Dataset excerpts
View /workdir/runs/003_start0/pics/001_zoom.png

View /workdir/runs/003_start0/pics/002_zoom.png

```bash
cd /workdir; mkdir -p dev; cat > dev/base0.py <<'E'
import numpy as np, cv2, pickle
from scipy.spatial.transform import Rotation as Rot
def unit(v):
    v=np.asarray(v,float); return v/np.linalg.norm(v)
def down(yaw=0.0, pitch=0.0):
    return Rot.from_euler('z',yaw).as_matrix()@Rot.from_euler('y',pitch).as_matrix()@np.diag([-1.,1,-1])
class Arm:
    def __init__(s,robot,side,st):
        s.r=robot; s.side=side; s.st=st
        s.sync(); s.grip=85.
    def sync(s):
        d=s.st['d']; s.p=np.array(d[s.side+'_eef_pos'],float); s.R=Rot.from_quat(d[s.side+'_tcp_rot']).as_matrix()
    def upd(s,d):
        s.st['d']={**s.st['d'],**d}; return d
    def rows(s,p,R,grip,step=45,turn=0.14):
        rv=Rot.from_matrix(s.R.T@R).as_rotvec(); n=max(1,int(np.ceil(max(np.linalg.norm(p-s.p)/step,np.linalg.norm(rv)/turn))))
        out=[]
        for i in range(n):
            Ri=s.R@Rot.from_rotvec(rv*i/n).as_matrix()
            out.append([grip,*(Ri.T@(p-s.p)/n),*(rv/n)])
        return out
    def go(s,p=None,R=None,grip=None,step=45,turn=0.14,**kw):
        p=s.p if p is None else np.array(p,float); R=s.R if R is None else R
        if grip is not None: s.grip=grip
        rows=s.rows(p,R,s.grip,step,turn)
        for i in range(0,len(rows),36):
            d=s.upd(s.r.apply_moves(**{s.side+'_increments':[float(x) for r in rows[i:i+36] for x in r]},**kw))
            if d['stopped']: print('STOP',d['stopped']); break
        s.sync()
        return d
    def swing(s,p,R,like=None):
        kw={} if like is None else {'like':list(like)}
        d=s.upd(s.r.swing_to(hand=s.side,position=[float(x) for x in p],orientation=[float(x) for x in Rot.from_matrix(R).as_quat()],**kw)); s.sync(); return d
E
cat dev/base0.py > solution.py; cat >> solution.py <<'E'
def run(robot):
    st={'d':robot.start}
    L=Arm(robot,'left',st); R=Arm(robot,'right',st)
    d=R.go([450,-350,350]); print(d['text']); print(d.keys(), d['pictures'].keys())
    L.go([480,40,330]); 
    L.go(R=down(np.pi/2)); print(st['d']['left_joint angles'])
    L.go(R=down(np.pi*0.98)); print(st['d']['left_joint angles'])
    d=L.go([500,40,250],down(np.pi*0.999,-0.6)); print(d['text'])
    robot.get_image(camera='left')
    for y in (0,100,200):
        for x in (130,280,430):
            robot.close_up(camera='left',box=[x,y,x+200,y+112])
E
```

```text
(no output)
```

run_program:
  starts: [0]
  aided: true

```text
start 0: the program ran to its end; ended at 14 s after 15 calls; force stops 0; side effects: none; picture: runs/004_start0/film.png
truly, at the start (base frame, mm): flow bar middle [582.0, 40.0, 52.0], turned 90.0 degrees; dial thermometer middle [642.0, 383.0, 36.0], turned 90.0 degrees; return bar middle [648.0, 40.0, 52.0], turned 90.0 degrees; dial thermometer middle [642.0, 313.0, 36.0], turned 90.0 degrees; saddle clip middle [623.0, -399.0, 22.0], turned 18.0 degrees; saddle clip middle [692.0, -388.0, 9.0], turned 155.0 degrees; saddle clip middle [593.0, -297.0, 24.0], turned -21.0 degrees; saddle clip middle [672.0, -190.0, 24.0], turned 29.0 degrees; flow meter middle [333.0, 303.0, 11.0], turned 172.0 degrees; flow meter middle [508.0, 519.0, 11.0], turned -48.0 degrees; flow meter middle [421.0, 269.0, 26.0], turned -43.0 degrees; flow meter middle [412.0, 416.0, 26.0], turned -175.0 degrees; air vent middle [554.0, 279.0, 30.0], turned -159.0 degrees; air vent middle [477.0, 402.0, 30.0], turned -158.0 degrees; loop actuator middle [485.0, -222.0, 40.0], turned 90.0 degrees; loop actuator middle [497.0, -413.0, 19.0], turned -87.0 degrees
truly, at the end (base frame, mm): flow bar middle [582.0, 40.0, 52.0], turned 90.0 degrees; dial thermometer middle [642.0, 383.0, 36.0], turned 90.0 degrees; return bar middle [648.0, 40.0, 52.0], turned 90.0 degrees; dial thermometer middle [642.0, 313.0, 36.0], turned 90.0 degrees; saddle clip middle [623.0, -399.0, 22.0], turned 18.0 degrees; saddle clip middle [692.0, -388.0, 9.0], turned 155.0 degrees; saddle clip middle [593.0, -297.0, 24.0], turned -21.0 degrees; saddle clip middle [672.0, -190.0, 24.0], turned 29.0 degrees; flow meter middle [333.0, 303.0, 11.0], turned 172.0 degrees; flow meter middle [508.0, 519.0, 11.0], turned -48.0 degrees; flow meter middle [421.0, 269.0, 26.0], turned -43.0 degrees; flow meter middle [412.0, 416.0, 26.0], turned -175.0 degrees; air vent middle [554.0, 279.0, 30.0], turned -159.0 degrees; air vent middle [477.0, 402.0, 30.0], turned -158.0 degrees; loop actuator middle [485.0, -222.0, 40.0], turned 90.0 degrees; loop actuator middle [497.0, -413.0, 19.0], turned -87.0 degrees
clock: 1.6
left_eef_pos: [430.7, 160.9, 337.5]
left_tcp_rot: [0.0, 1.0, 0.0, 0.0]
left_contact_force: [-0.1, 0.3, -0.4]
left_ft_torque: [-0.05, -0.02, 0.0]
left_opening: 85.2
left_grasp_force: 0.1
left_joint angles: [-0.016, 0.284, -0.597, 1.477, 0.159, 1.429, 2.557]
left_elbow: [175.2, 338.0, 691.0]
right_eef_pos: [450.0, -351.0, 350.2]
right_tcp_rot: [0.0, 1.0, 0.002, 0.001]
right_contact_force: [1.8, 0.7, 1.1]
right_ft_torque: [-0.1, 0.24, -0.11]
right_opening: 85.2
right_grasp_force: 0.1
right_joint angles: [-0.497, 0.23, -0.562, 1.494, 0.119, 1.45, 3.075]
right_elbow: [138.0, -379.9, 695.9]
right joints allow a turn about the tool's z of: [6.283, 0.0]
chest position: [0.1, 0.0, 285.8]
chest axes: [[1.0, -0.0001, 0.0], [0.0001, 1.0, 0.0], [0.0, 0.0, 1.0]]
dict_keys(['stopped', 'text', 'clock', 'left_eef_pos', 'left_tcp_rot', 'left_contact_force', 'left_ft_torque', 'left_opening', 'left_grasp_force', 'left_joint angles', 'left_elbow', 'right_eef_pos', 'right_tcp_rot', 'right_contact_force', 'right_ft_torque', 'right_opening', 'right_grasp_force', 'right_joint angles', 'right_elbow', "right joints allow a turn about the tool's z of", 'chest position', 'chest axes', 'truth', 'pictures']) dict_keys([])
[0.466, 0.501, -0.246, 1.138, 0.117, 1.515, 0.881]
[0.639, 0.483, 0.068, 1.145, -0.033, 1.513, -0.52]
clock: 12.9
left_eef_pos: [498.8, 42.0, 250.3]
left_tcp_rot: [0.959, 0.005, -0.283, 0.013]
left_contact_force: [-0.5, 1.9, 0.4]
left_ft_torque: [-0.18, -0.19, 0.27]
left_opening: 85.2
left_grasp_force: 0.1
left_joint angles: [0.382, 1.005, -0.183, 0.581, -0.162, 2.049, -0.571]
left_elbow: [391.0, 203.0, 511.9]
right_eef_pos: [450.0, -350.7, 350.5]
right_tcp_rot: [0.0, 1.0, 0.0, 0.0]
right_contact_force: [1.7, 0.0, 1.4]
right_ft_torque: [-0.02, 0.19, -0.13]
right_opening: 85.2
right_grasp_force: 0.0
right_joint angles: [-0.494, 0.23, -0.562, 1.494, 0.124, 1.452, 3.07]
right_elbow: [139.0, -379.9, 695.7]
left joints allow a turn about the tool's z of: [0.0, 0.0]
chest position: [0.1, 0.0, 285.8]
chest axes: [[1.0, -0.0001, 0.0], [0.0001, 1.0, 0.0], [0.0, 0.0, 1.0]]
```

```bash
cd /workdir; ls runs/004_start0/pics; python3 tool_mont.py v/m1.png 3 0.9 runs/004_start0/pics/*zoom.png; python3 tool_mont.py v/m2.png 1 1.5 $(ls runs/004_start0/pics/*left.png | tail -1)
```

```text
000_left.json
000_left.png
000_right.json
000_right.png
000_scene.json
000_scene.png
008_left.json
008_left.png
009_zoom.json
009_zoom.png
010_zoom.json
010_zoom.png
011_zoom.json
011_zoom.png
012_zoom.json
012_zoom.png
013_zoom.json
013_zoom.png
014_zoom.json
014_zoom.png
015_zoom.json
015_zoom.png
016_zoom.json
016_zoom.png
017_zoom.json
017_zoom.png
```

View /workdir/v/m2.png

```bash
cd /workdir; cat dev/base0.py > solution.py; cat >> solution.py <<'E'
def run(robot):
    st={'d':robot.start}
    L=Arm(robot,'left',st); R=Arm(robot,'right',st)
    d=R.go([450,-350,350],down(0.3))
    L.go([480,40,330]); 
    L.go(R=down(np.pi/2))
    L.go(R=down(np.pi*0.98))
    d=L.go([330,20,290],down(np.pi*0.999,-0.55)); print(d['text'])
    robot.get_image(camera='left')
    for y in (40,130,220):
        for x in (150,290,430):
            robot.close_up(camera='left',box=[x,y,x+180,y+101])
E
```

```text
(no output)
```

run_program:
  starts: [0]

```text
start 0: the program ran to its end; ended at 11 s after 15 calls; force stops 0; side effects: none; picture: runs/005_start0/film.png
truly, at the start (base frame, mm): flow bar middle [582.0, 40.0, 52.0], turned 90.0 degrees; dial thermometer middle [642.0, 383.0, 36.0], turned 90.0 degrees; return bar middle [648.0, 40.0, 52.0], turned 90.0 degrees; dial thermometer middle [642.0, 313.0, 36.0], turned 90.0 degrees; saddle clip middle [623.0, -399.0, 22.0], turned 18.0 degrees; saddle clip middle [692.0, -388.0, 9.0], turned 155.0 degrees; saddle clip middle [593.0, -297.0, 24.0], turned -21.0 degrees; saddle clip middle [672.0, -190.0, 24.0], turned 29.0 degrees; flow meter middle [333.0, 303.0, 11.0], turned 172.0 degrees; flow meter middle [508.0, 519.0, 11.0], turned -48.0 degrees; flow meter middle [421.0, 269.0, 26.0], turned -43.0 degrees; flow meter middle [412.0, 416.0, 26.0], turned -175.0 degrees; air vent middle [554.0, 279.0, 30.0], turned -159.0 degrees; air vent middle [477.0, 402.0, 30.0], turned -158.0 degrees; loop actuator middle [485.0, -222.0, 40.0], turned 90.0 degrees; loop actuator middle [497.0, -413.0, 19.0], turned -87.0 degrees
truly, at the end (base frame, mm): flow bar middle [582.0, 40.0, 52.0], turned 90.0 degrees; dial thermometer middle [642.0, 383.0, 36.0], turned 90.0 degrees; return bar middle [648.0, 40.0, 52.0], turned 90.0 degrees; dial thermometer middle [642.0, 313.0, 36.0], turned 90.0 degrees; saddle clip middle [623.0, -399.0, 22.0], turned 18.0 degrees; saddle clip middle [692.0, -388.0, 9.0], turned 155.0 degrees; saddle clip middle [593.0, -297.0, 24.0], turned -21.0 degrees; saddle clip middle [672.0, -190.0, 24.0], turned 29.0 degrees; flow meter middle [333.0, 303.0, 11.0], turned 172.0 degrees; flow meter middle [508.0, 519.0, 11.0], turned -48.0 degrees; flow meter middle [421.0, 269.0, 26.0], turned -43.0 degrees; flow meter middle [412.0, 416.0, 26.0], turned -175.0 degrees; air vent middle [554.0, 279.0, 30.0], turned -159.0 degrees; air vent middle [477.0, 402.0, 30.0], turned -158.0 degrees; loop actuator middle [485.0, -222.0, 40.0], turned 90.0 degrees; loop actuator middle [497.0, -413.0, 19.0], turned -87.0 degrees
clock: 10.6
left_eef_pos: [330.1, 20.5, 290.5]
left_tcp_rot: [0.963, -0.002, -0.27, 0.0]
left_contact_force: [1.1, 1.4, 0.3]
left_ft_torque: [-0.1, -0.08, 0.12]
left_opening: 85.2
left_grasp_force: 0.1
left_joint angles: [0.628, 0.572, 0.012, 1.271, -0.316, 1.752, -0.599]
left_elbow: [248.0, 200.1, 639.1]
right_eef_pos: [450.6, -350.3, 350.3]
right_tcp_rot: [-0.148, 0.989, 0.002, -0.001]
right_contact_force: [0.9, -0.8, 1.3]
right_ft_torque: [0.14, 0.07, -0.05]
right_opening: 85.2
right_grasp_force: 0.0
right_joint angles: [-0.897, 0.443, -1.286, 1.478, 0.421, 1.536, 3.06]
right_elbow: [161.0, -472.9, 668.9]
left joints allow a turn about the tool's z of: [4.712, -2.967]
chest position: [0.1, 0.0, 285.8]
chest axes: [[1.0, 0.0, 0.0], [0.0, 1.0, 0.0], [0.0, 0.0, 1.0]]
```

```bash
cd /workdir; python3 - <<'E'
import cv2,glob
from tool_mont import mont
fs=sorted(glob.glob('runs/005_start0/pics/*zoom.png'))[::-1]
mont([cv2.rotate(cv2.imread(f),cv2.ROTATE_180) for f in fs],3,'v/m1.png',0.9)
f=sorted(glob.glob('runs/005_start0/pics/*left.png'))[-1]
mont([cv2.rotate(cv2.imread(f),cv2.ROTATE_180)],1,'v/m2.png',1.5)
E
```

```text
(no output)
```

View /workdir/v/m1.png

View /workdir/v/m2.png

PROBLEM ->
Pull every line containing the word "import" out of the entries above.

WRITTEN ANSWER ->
import numpy as np, cv2, pickle
from scipy.spatial.transform import Rotation as Rot
import cv2,glob
from tool_mont import mont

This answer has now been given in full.